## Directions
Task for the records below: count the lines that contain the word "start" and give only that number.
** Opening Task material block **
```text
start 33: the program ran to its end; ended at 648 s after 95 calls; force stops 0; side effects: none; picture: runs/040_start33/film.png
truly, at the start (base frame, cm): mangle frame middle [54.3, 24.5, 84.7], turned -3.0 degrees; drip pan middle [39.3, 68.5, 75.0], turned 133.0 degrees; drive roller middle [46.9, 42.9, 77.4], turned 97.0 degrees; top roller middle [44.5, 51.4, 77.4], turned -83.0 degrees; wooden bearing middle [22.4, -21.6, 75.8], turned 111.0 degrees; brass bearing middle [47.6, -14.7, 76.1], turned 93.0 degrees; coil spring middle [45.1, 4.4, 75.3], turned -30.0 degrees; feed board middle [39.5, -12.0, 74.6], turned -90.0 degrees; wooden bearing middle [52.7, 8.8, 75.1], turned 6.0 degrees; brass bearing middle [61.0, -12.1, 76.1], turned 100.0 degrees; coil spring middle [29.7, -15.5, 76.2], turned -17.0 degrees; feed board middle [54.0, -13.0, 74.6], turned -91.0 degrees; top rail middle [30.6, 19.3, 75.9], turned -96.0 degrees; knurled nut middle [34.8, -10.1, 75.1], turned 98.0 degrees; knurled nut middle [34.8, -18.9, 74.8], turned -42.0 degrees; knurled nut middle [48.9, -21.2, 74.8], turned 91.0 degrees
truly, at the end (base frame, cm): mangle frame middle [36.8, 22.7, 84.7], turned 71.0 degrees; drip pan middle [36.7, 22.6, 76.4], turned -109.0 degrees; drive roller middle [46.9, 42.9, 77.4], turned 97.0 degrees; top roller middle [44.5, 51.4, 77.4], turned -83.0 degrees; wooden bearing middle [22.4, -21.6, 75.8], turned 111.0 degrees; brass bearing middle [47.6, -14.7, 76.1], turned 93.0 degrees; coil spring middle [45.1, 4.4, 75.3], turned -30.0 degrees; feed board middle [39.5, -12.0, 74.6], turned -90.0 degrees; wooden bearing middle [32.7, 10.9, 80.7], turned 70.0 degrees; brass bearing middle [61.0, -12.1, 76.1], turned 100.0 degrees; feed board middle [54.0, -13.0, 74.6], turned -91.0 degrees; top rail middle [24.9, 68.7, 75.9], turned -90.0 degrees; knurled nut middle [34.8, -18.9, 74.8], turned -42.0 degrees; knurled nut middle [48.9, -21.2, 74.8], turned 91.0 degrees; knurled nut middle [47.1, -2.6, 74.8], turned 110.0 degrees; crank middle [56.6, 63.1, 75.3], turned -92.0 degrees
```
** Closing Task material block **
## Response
2